三話
朝、アリシアとメアの部屋
アリシアが朝起きるといつも感じる事がある、それは右腕の重さである。
「へへ〜、アリシア〜」
右腕の重さの原因はメアである、髪色以外アリシアにそっくりなこの少女は、寝た当初は自分のベットで寝ているのだが、いつの間にかアリシアのベットに入り込んできて腕に抱き付いて来るのである。
(普段はしっかりしてる癖に寝てる時はこんな感じで、可愛いのよねメアって)
メアの頬をツンツンと突くアリシア、するとムーと言いながらメアが身を捩りアリシアの腕を離した、自由になったアリシアは立ち上がってキッチンに向かい、朝食を作り始めた。
今日の朝食はバターを塗った食パンにベーコン付きの目玉焼きとコーヒーだ、二人はエンジェルズの心得その三、食事を摂る際は必ず感謝せよ!に従い、手を合わせて頂きますをしてから食べ始める。
「ねぇ、メア」
「ん?、アリシアのご飯美味しいですよ?」
「あ、ありがと、・・・ゴホン、今日も昨日会った殺人鬼、出たのかしら?」
メアに話しかけるなり自分の料理が美味しいと言われたアリシアはキョトンとした顔でありがとと言いすぐに頬を真っ赤に染めそっぽを向いた、メアはそんなアリシアを見てクスクスと笑う。
「彼のあの様子ならば恐らくは・・・、エンジェルズから夜や明け方は外に出るなと警告されているのに外に出ている人が大勢いると聞いていますから、被害者も増えてしまっているかもしれません・・・」
「警告は出せても、家を出る事を禁止する事はエンジェルズには出来ないのが歯痒いわ、それが出来るのは町議会よ」
「でも町議会は動かない・・・」
エンジェルズはオリビアの町の町議会に夜中の外出禁止令を出すように言っているのだが、町議会の老人達は腰が重く、中々外出禁止令を出さない。
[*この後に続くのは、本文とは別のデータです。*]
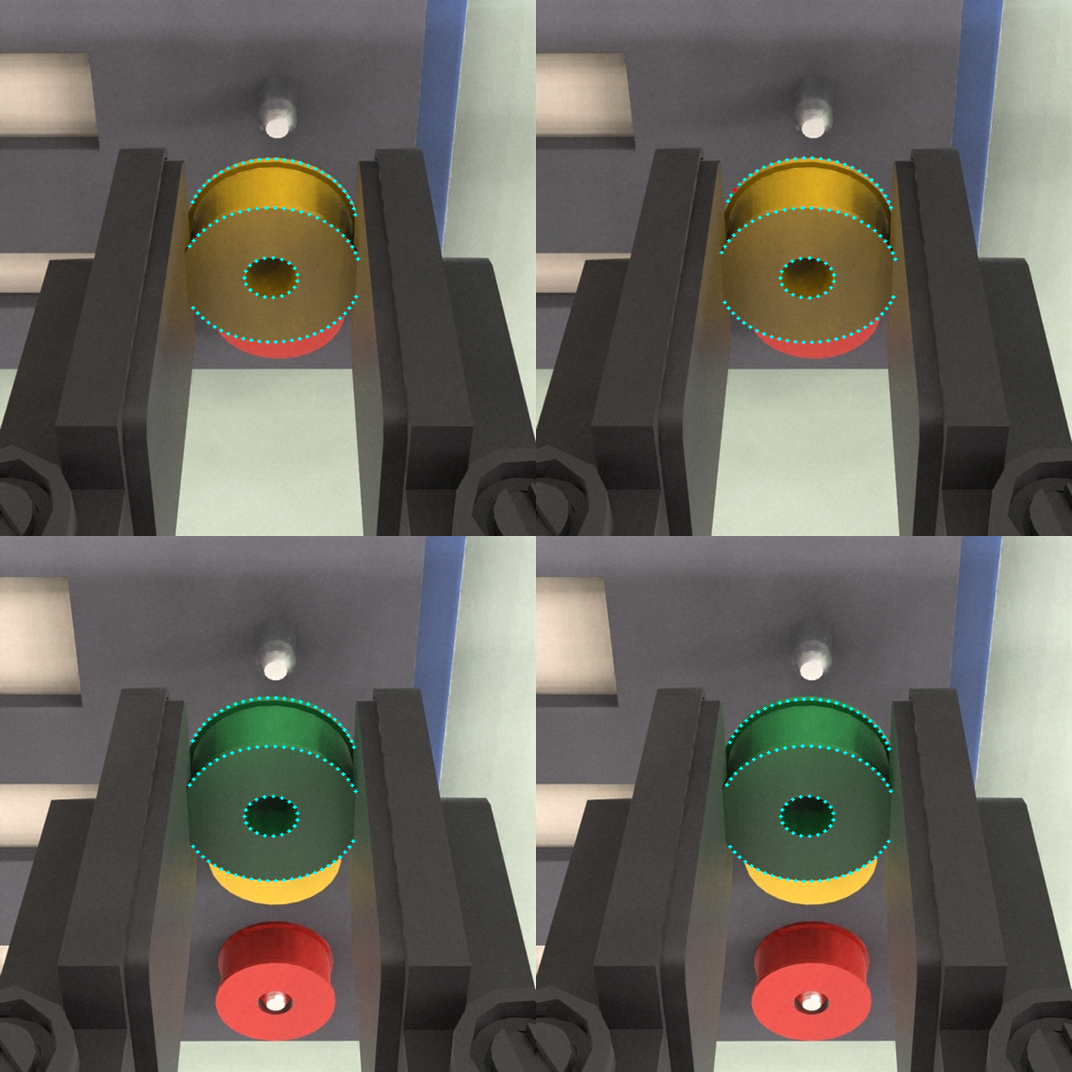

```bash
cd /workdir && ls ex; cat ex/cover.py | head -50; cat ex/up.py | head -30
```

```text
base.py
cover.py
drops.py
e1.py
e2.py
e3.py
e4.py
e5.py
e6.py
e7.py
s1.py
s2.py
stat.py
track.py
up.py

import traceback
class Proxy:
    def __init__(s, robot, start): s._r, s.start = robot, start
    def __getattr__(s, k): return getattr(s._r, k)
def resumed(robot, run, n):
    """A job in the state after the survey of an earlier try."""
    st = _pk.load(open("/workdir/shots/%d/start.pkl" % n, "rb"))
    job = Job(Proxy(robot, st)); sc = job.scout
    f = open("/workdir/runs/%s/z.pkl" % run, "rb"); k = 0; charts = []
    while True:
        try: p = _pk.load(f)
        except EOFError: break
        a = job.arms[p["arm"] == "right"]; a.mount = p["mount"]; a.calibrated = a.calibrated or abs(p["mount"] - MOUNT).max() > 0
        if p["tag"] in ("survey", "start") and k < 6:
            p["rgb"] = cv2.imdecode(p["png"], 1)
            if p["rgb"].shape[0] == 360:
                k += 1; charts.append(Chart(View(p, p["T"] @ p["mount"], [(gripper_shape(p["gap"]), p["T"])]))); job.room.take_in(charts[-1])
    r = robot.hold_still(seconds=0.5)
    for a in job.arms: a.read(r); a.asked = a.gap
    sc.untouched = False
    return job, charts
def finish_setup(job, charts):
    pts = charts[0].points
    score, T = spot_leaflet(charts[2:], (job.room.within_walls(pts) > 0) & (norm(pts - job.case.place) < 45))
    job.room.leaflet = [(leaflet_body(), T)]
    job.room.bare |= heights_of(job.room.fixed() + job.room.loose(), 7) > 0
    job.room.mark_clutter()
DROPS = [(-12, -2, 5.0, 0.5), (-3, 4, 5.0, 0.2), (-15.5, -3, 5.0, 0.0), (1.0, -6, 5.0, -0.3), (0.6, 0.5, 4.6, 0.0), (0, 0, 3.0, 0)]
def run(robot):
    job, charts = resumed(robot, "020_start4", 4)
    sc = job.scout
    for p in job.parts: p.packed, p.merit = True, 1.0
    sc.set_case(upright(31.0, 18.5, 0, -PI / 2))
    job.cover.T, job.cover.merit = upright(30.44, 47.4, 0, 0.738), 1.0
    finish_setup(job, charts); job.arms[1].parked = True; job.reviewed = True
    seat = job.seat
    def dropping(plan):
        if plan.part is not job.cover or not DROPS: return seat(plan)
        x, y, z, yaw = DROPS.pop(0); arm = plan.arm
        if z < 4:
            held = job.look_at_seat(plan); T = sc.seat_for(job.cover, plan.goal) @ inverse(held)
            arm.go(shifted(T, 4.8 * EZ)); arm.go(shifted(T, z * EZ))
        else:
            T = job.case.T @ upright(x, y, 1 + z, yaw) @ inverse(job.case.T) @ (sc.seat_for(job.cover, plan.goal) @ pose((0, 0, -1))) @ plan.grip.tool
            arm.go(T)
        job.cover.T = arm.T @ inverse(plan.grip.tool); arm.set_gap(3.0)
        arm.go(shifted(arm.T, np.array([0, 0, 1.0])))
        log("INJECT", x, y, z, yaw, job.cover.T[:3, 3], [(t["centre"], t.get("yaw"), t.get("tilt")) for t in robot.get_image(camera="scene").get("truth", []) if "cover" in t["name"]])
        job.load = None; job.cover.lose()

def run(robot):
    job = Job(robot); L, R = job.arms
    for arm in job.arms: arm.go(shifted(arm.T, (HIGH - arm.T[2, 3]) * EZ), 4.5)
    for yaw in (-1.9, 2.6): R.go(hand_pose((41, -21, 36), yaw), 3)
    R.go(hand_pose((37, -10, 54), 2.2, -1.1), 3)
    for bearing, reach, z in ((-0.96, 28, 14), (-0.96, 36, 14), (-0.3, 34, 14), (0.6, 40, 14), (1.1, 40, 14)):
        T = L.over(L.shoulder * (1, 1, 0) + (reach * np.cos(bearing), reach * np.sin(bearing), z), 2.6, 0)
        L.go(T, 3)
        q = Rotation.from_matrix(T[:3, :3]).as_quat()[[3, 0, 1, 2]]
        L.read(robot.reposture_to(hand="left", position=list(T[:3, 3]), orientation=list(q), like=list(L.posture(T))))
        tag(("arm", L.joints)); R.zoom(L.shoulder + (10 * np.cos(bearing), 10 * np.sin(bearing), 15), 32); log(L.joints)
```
そのせいで殺人鬼による犠牲者がどんどんと増えているのにも拘わらずだ。
「町議会の奴らが何もしないのなら、私達がやるまでよ、そうでしょ?メア」
「はい!、ならば今日は町の見回りですね!」
「ええ!」
この日やる事を決めた二人の少女は急いで朝食を食べ切り、服を着替えてから寮を出た。
オリビアの町
「ここね」
「はい・・・」
予想通り、夜から明け方に一人、犠牲者が出ていた、現在二人は犠牲者が亡くなっていた場所にいる。
「ここで亡くなった人も体をバラバラにされていたって話よ」
「殺すだけでは飽き足らず、自分が殺した人の死体を弄ぶなんて本当に下劣です」
「そうね、だからこそあいつを絶対に捕まえなきゃね」
「はい」
二人は周囲を見渡し、殺人鬼が殺しをしてからどちらに逃げたのか考える、アリシア達の後方は人通りの多い通り、前方は通路が続いている。
「人通りの多い通りには出ないはず、ならこっち更に路地裏の奥に入ったはず」
「そして道は三方向に分かれている、前方の道は遠くの方に別の通りが、左手は行き止まり、右手はマンホールが見えますね」
「マンホールか・・・」
マンホールが気になったアリシアは側に寄るとしゃがんで見る。
「見てメア、人通りが少なくて埃っぽいお陰かしらね、手の跡が残っているわ」
「確かに、つまりは・・・」
「奴はここから地下に潜りどこかに逃げた、ふふん、奴の手口の一つが分かったわね、恐らくは毎回、マンホールから地下に入って逃げているのでしょう」
マンホールの蓋に手を掛けアリシアは蓋を開けた、すると地下に続く梯子が見えた。
「どうするメア?、行く?」
「行きましょう、手掛かりは出来るだけ多く得るべきです」
「よし!、なら地下探索と行きましょうか」
アリシアとメアは梯子を降り、オルビアの町の地下に入った。